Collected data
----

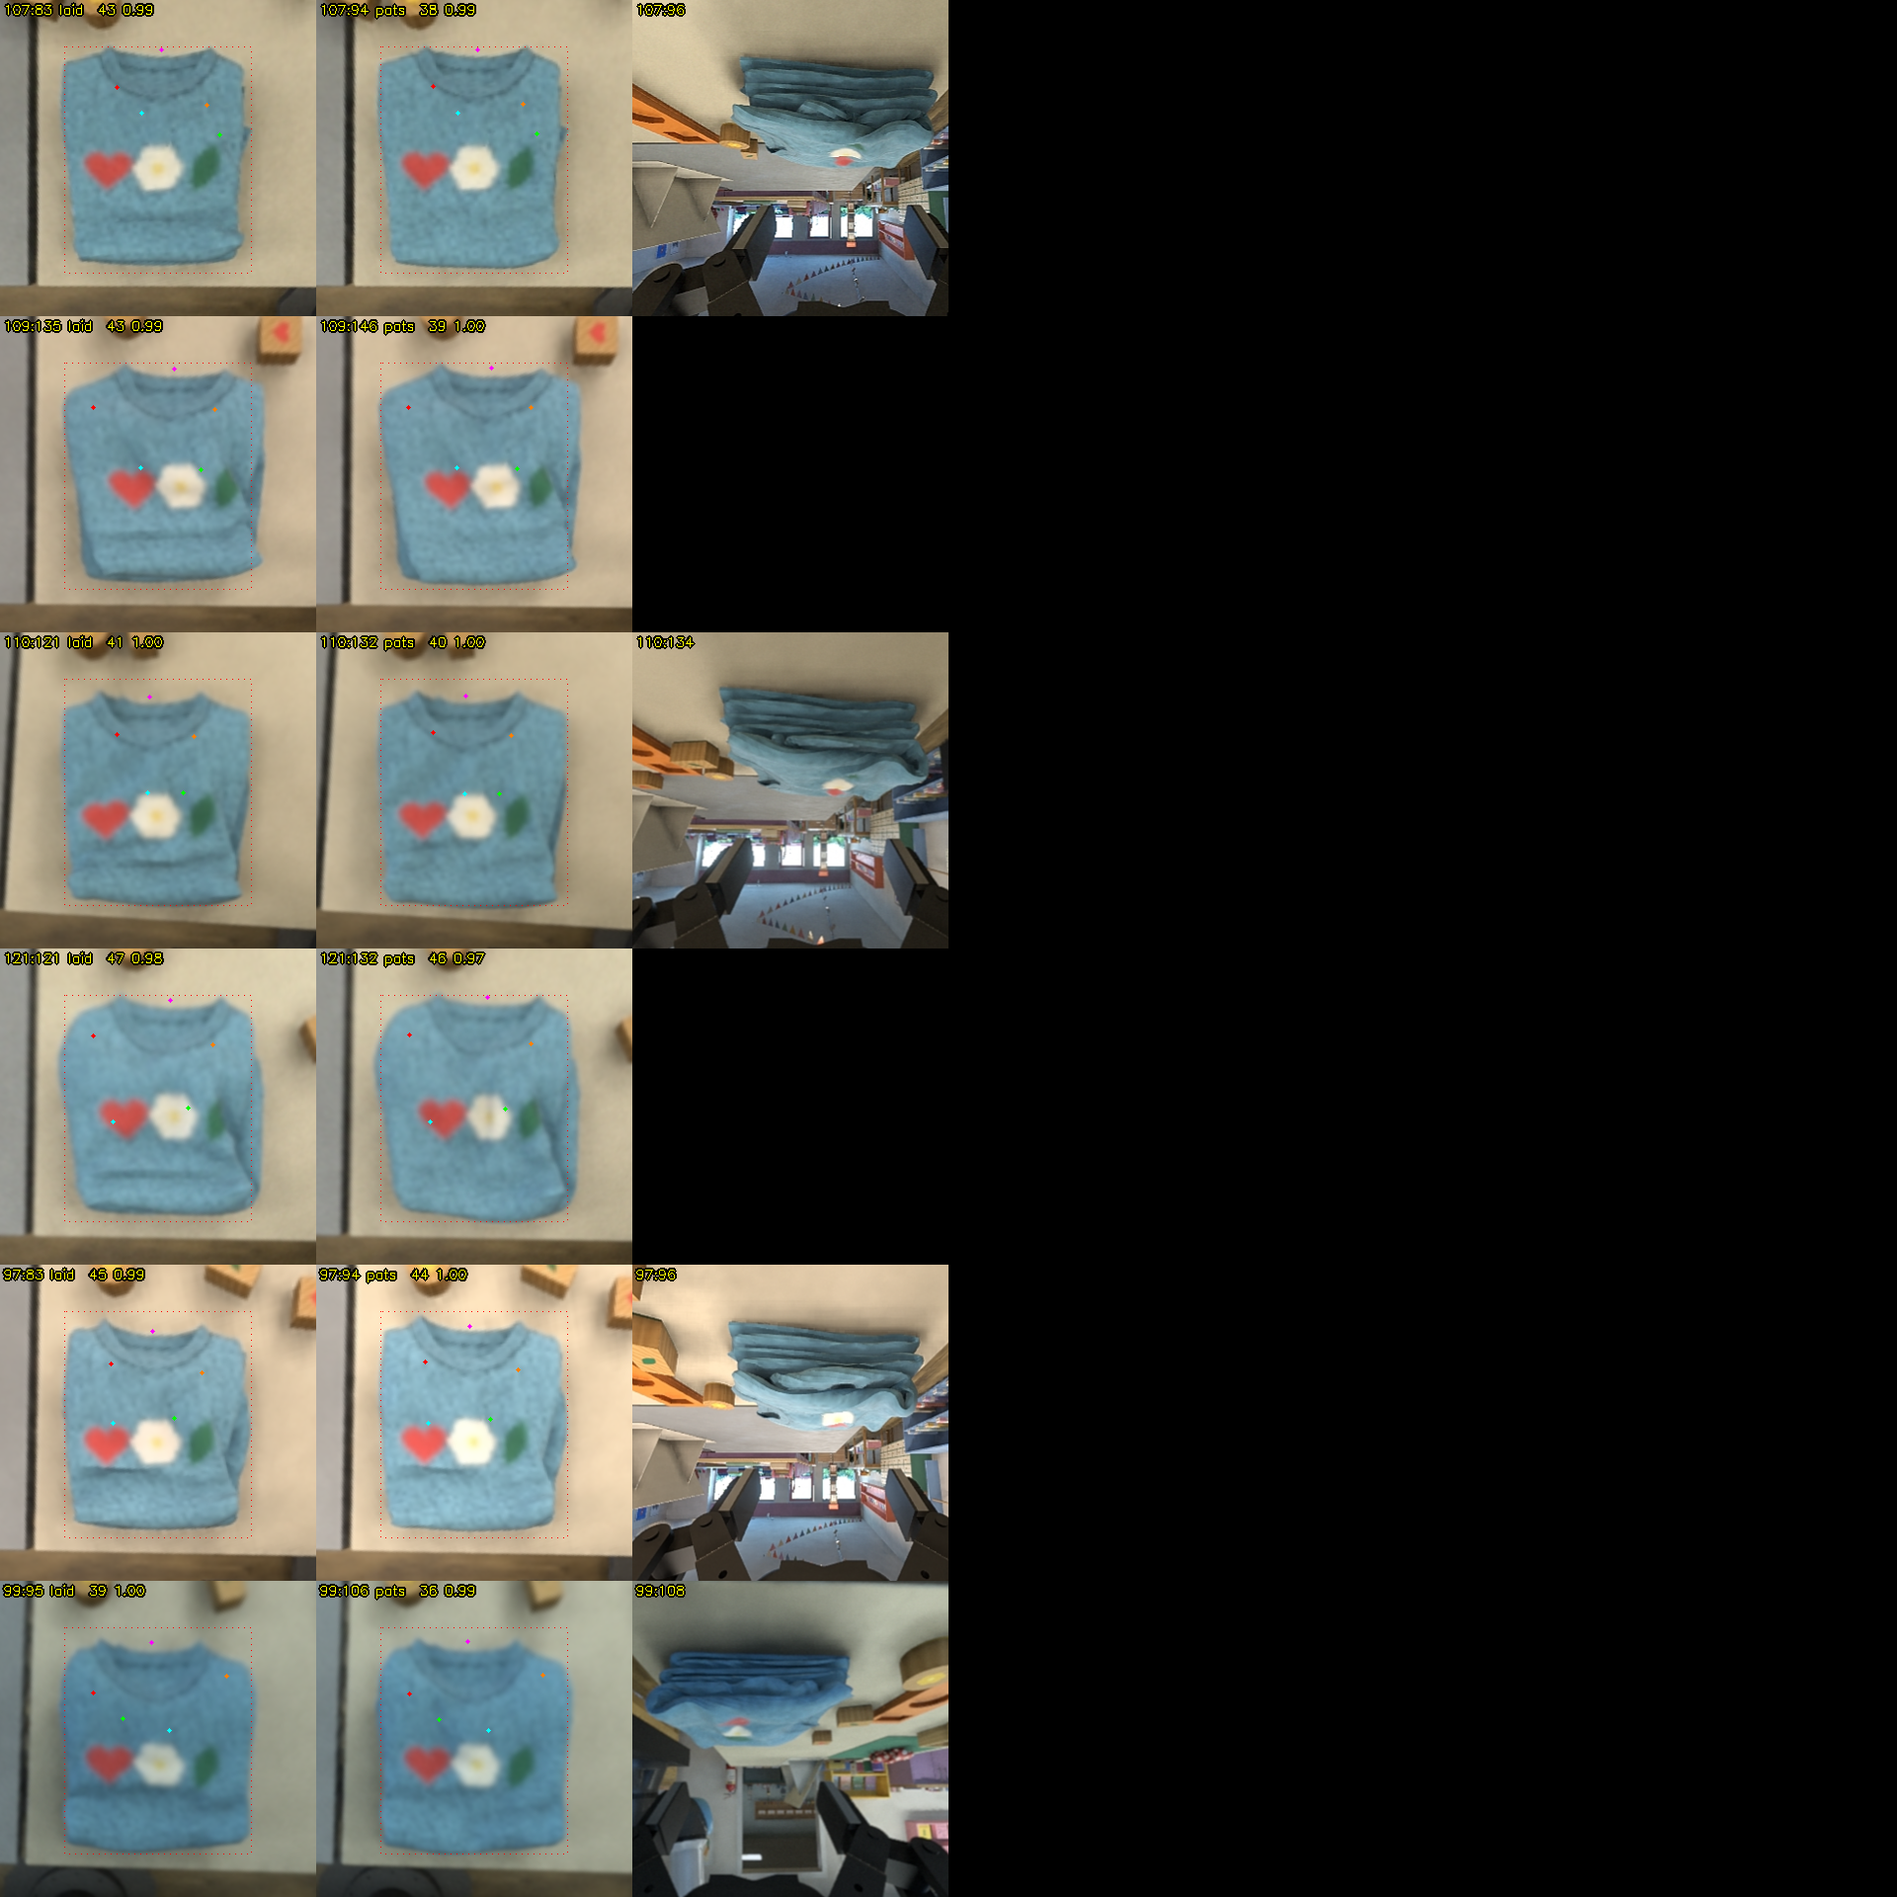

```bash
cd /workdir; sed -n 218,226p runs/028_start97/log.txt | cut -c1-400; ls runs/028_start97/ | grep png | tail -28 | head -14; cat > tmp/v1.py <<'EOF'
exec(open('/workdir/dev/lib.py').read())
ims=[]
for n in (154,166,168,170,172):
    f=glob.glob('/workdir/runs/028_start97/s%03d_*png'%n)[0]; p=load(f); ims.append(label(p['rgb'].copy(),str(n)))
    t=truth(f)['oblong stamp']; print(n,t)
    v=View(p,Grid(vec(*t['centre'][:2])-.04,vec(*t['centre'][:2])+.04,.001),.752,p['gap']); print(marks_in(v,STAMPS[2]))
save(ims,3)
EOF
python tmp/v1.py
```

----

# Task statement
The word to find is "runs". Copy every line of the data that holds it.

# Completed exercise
cd /workdir; sed -n 218,226p runs/028_start97/log.txt | cut -c1-400; ls runs/028_start97/ | grep png | tail -28 | head -14; cat > tmp/v1.py <<'EOF'
    f=glob.glob('/workdir/runs/028_start97/s%03d_*png'%n)[0]; p=load(f); ims.append(label(p['rgb'].copy(),str(n)))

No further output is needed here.